It's become more and more true as our 'heroes' let us down but, trust me when I tell you.... the closer you get to the athletes, the more true you find that to be.

Don't get me wrong, there are exceptions(... they're called 'journeymen'... the grateful 12th guy on the roster)... but mostly, you need only remember what awesome and dynamic individuals the 'star jocks' were at your high school..... then fill a locker room with those dudes, and bask in the glow.(... turns out.... at those levels of 'asshole-iness', they become mildly radioactive.)

So.... it's 1995 and I'm working the anniversary of the NBA's First Game(.... if you didn't know, it was held in 1946 in Toronto's Maple Leaf Gardens between the New York Knickerbockers and the home town "Toronto Huskies") and, the still-living members of both original teams(... an adorable group of white old men.... averaging a 'hunched over' six-feet, in height... and an average of around 95 years, in age)..... walked out with the members of the current New York and Toronto teams...

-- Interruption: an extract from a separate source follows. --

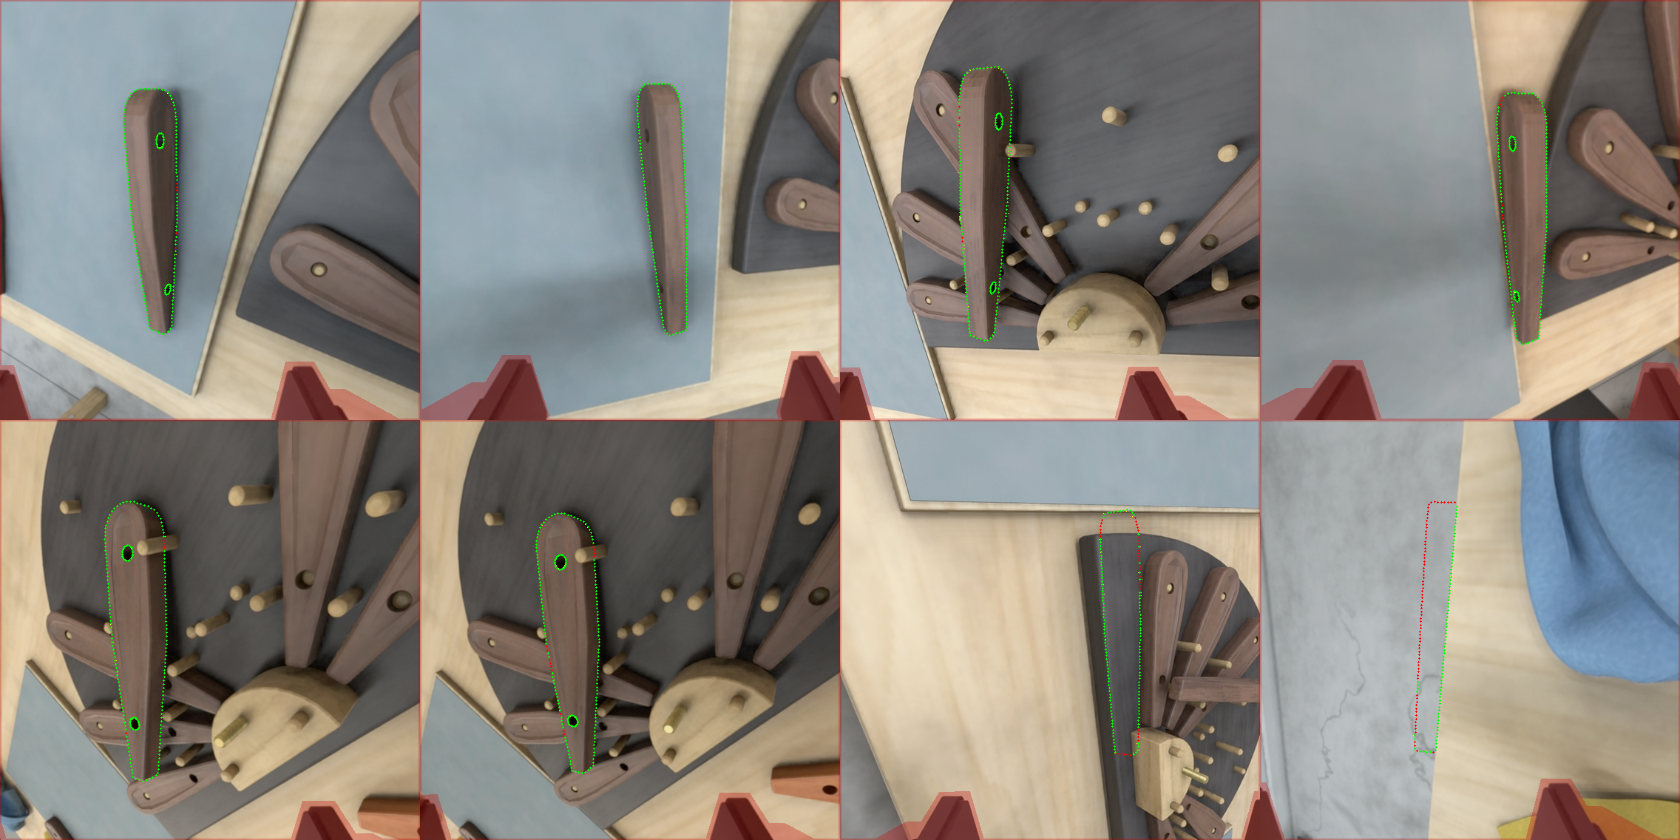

.... I stood with Patrick Ewing and Charles Oakley as they saw the Raptors uniforms(.... y'know.... big, red dinosaur emblazoned across the chest)... for the first time, in person.

Well.... if you're a regular reader, you'll understand what a statement it is for me to say..... decency prohibits me from repeating what Charles Oakley shouted across at the opposing players(... picture the scene in the prison movie or tv show, when the new 'fish' walk past the scary dudes in their cells that first time).... this, of course, made all the more fantastic by the feeble little, 100 year-old white man holding hands with this giant, scary, black man yelling taunts about rape and buggery.... wrapped in colorful obscenities.(.... good times.... why did I quit that job again?)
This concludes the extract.